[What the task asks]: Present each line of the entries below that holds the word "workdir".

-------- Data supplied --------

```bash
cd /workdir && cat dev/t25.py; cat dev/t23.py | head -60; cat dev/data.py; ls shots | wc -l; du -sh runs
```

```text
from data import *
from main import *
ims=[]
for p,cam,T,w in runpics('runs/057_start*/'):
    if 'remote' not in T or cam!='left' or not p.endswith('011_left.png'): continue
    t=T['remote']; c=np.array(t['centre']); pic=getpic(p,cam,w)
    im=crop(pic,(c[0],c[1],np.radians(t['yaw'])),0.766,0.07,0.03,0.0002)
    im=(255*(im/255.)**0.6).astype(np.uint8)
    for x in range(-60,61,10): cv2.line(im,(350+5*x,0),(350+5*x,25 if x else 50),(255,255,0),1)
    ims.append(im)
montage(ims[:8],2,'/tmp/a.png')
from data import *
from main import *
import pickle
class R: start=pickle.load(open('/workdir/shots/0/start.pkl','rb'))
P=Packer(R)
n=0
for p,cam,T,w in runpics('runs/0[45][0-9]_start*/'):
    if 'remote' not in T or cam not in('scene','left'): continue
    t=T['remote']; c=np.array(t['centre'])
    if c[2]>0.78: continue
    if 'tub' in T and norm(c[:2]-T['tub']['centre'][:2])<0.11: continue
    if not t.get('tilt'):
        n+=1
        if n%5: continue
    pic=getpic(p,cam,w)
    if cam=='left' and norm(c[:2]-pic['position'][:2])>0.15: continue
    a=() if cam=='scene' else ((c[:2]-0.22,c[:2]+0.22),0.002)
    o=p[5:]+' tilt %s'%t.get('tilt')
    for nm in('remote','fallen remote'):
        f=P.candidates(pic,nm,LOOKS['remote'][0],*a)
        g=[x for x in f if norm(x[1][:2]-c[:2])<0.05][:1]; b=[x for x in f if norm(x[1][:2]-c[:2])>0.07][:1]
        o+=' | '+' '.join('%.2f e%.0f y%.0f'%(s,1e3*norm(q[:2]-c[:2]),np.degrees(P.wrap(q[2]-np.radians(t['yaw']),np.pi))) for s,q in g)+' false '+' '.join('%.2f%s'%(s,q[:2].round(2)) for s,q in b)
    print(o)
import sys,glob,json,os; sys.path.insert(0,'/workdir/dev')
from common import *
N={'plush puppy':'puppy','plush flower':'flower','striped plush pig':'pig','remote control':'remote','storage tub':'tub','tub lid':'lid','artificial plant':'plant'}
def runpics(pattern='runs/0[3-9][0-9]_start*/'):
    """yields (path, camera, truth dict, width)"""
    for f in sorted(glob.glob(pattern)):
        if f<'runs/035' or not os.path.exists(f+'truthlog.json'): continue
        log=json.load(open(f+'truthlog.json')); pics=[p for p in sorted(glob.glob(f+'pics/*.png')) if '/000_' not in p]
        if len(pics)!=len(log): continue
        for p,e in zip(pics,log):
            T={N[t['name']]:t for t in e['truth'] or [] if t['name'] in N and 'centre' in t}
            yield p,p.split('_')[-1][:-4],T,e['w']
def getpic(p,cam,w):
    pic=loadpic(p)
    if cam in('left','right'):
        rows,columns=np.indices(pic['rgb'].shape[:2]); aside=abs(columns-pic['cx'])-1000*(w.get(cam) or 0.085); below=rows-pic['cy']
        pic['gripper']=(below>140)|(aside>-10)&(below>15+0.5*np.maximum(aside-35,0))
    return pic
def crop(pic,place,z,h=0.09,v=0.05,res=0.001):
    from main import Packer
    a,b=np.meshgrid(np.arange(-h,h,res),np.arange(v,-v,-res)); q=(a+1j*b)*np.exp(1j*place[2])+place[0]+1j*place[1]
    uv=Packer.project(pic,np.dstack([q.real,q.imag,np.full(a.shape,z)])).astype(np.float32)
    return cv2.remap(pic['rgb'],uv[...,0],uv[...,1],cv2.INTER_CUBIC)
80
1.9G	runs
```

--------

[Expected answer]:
cd /workdir && cat dev/t25.py; cat dev/t23.py | head -60; cat dev/data.py; ls shots | wc -l; du -sh runs
class R: start=pickle.load(open('/workdir/shots/0/start.pkl','rb'))
import sys,glob,json,os; sys.path.insert(0,'/workdir/dev')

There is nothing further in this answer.